De acordo com o Ministério da Saúde, porém, qualquer estabelecimento público que conte com atendimento de obstetrícia pode acolher mulheres que buscam o serviço de acordo com a lei. Para Nadiane Lemos, coordenadora da Seção da Saúde da Mulher da Secretaria Estadual de Saúde (SES), o papel dos médicos e dos profissionais de saúde é trabalhar na orientação das questões sexuais e reprodutivas, como em métodos anticoncepcionais e no aconselhamento, para que as mulheres fujam de situação de violência.
"Quando falo disso (situação de violência), não é sobre roupas ou comportamento, mas sobre evitar ambientes violentos com maridos, pais ou familiares", ressalta Nadiane. Segundo o Ipea, a maioria dos abusos ocorre por pessoas próximas. Em relação às crianças, por exemplo, 24,1% dos agressores são os próprios pais ou padrastos, e 32,2% são amigos ou conhecidos da vítima. Em relação aos estupros, 70% são cometidos por parentes, namorados ou amigos/conhecidos da vítima. Em 2018, o SUS no Estado teve 19.482 notificações de violência contra mulheres.
A expectativa é que os serviços de saúde trabalhem com as questões referentes à integridade da vítima. "Não queremos procurar culpados ou fazer investigações criminais. Nosso propósito é o atendimento às saúdes física e mental do paciente", afirma Nadiane. Para buscar o procedimento, não é necessário que haja boletim de ocorrência ou que se entre em um processo. A coordenadora explica apenas que o relato temporal deve estar de acordo com o tempo previsto da gestação. "Não é preciso dizer o que sofreu, mas saber a data em que está gestante". Nadiane comenta que havia preocupação de que se usasse do artifício para se ter acesso aos serviços de saúde para a interrupção. "É improvável, do ponto de vista emocional que alguém simule essa situação", afirma.

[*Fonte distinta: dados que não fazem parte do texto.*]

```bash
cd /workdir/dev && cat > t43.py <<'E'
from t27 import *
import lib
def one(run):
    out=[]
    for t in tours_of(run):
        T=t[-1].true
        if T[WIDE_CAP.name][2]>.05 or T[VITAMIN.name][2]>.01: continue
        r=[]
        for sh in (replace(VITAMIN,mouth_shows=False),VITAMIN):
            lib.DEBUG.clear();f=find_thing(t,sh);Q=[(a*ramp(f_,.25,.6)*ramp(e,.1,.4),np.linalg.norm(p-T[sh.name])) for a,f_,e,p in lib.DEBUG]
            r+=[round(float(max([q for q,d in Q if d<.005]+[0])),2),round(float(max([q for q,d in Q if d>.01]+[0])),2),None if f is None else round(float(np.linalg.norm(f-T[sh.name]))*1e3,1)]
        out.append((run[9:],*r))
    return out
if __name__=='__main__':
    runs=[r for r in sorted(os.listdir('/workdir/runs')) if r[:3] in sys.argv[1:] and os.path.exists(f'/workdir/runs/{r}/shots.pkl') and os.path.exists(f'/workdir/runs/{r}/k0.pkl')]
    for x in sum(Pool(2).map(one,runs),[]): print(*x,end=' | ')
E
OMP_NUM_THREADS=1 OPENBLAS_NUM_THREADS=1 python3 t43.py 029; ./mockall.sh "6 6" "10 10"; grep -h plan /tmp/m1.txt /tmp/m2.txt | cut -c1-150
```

Médicos podem alegar objeção de consciência

O Ministério de Saúde informou que, entre 2014 e 2016, foram qualificados 376 profissionais, em 22 estados brasileiros, para o atendimento às vítimas de violência. Os médicos, porém, não são obrigados a realizar o procedimento.
O profissional pode se negar alegando objeção de consciência - conflito com questões pessoais, sejam elas éticas, morais ou religiosas. Segundo o presidente do Cremers, Eduardo Trindade, "como há previsão legal, a maioria dos profissionais realiza".
De todo modo, é importante que as instituições mantenham o serviço previsto em lei. Ou seja, o profissional tem sua independência funcional, mas deve ser coberto por outro médico que realize o procedimento. "Nós mantemos os profissionais informados que, se quiserem realizar o procedimento, há previsão legal", assegura Trindade.